The opening-up of China's financial market continues and the renminbi assets still remain highly attractive to global investors, says a recent report released by the People's Bank of China.

By the end of 2021, the total amount of renminbi-denominated financial assets held by foreign entities was 10.83 trillion yuan ($1.52 trillion), up 20.5 percent year-on-year. More than 80 foreign central banks or monetary authorities include RMB in their foreign exchange reserves; in the first quarter of 2022, the RMB accounted for 2.88 percent of global foreign exchange reserves. The RMB's share in international payments increased to 2.7 percent in December 2021, overtaking the Japanese yen to become the fourth most used global payment currency, and further increased to 3.2 percent in January, a record high.

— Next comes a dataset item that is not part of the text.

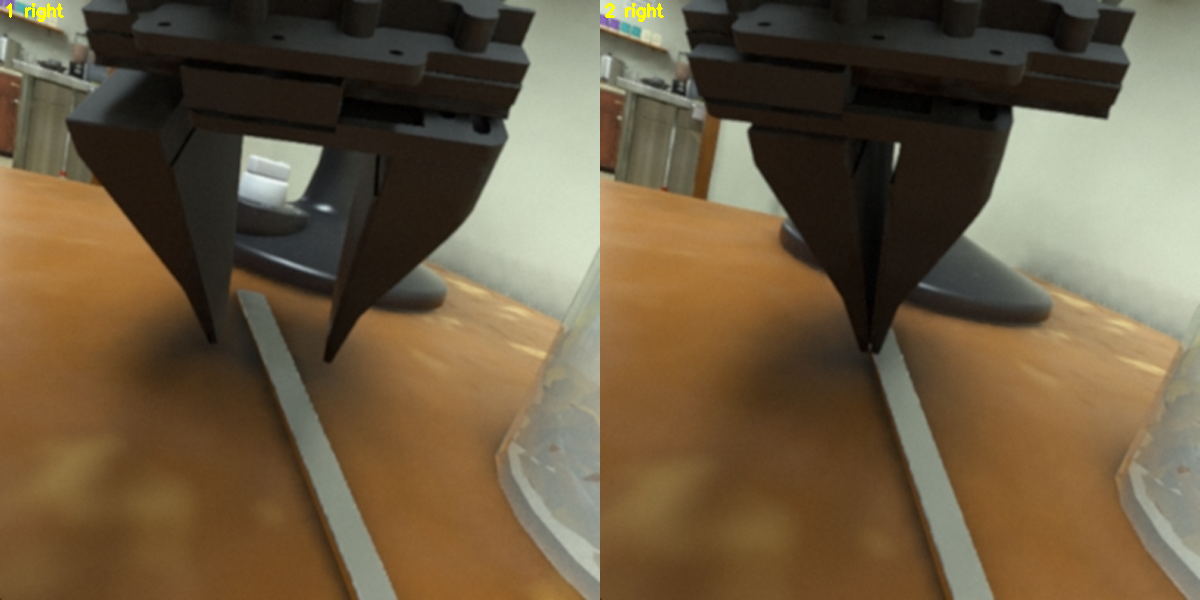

The RMB's spot rate against the US dollar has maintained a downward momentum ever since the US Federal Reserve began aggressively raising interest rates, but compared with other currencies, the RMB's exchange rate has remained relatively stable, thanks to the resilience of China's economy and the strong attractiveness of the Chinese market.

The Fed's continuing rate hikes worsen the global economic outlook, but that cannot change China's economic fundamentals and reduce its global attractiveness. The Fed's aggressive rate hikes and a resultant stronger dollar is a routine ploy used by the US to loot the wealth of the world. Because of the dominant position of the dollar, many countries have to follow the Fed in raising interest rates in order to maintain macroeconomic stability. Such forced rate hikes raise funding costs and worsen the fundamentals of the global economy.

However, the Chinese economy is not afraid of the Fed's "rate hike trap". Moreover, after nearly two years of continuous appreciation, the US dollar is likely to face periodic adjustment at any time. China's obvious advantage in being the second-largest consumer market for goods helps it to promote high-quality development and build a new development paradigm.

The accelerating digital network and intelligent transformation of China's huge traditional industries has created a very broad market space for domestic and foreign hardware, software, service and other types of enterprises. Strong economic resilience, a vast market, a rich policy toolbox and vigorous demands from all sectors are forging China into a market with the greatest potential and development space and safeguarding it from any "trap".